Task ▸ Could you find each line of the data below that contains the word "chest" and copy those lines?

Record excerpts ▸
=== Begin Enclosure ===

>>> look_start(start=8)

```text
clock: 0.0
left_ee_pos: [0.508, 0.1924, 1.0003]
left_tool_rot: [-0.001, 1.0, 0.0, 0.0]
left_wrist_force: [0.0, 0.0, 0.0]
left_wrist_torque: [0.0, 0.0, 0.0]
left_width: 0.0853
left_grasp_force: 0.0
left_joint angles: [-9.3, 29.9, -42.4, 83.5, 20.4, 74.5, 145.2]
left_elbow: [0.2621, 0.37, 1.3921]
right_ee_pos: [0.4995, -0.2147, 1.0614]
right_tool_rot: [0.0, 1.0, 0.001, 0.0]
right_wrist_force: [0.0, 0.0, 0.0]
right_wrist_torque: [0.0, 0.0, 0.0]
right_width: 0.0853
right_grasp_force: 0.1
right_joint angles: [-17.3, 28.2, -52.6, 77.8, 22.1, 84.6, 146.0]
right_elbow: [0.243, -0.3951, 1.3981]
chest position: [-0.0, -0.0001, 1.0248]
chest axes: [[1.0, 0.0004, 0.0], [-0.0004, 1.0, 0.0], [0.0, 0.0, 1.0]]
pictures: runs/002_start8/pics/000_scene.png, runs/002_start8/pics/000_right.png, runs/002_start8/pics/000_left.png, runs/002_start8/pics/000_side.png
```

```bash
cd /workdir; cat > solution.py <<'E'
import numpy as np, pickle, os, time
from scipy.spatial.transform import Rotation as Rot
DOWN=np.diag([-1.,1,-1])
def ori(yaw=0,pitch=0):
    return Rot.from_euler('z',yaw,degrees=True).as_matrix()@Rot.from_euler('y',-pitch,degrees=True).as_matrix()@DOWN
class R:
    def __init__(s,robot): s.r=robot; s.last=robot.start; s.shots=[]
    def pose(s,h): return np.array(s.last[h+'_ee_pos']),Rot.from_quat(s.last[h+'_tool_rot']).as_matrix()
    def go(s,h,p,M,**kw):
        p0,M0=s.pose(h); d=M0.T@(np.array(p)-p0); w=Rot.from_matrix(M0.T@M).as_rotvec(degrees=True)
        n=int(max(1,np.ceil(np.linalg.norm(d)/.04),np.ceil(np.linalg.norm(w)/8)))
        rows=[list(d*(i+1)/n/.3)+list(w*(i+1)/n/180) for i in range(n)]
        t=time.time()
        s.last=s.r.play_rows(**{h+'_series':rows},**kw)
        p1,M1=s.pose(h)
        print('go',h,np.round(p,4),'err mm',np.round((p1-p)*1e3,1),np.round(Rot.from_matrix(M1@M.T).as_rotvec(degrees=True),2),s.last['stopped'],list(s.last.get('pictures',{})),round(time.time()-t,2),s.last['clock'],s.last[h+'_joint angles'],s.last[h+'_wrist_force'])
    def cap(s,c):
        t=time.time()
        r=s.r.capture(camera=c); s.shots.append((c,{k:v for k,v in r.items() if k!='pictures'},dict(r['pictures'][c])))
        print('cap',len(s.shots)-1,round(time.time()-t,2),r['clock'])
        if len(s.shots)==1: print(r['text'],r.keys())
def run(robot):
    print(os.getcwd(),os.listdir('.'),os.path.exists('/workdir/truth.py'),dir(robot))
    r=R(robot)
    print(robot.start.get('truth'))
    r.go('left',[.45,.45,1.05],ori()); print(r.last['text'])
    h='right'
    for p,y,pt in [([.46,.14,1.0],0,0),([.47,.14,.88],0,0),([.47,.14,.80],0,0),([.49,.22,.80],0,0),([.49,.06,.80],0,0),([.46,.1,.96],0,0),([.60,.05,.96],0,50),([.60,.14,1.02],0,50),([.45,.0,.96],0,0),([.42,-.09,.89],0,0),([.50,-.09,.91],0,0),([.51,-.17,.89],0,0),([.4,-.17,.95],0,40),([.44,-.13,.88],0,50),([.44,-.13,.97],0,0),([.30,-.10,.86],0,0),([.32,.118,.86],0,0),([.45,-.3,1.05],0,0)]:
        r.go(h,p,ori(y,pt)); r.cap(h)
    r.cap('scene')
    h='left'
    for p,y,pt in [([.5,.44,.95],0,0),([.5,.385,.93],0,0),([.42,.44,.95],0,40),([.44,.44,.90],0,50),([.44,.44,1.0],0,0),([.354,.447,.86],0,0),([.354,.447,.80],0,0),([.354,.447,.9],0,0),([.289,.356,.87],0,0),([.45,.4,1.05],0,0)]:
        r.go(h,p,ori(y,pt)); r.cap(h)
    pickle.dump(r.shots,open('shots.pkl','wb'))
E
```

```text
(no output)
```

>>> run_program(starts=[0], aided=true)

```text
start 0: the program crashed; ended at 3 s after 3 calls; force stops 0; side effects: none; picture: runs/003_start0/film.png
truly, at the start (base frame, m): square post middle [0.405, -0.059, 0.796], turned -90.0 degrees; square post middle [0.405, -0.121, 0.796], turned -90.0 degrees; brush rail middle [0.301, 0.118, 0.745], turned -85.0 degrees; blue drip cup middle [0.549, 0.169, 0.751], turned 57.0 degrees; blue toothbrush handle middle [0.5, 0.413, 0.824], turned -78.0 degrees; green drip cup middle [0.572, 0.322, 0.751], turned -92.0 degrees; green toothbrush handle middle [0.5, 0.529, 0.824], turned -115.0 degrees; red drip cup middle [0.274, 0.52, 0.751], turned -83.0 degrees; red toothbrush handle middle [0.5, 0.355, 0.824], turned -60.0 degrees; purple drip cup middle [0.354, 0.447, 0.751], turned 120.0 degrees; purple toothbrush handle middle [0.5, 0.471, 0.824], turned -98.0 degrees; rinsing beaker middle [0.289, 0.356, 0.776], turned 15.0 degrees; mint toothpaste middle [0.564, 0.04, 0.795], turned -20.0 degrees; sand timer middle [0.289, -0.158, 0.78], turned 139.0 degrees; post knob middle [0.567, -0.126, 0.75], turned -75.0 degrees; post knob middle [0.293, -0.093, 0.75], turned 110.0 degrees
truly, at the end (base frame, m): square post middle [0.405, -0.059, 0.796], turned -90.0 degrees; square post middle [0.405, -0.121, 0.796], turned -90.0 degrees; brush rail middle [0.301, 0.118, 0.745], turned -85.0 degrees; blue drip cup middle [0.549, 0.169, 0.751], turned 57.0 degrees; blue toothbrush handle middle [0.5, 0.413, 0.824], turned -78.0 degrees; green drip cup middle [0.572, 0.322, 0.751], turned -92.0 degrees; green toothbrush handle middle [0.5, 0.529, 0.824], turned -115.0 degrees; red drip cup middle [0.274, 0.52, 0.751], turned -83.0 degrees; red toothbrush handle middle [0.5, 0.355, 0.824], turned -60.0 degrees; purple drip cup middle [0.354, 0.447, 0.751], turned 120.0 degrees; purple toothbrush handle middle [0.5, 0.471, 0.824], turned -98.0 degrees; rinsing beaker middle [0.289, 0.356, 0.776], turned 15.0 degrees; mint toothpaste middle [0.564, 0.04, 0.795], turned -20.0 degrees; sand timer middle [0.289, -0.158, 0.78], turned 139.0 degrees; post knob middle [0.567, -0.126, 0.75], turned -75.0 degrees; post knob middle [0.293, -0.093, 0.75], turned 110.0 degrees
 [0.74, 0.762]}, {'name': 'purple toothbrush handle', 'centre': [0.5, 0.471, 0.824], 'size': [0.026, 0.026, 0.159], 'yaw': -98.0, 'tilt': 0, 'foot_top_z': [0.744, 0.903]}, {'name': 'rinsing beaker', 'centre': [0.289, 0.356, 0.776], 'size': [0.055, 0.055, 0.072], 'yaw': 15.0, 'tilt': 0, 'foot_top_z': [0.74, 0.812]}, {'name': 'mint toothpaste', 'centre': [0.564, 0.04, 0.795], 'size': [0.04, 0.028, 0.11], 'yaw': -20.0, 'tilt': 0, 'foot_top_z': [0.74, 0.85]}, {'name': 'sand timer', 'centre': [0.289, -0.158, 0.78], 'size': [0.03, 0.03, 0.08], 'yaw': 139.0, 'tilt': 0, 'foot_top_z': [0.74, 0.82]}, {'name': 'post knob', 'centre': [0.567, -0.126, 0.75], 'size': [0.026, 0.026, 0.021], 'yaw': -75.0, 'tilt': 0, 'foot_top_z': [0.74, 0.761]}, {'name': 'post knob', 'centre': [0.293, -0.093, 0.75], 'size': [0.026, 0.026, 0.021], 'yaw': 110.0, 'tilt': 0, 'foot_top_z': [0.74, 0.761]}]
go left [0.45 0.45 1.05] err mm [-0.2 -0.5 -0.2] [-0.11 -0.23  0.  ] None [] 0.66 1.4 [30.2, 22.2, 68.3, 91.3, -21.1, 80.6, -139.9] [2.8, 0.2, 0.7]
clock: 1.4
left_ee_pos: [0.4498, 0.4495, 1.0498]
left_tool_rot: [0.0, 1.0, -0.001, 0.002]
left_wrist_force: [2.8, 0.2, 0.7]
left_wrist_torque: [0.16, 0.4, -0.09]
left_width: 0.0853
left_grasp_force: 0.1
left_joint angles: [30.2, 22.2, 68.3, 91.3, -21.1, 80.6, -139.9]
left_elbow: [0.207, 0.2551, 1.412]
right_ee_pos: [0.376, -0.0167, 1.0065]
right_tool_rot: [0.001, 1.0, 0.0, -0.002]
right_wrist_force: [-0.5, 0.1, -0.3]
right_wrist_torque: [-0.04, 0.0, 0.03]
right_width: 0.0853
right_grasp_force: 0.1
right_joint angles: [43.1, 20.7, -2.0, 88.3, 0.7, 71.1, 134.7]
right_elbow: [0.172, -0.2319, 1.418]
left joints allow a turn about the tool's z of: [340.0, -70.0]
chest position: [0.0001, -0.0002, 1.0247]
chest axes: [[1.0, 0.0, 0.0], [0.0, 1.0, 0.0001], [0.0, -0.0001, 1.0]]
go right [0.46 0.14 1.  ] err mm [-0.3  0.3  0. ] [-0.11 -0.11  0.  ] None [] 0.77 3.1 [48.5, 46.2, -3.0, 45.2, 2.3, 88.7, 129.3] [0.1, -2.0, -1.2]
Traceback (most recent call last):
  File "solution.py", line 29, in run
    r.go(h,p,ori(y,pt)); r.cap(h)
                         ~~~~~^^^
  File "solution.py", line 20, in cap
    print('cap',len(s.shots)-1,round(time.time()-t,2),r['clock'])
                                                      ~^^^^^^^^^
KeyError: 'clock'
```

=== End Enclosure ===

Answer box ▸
chest position: [-0.0, -0.0001, 1.0248]
chest axes: [[1.0, 0.0004, 0.0], [-0.0004, 1.0, 0.0], [0.0, 0.0, 1.0]]
chest position: [0.0001, -0.0002, 1.0247]
chest axes: [[1.0, 0.0, 0.0], [0.0, 1.0, 0.0001], [0.0, -0.0001, 1.0]]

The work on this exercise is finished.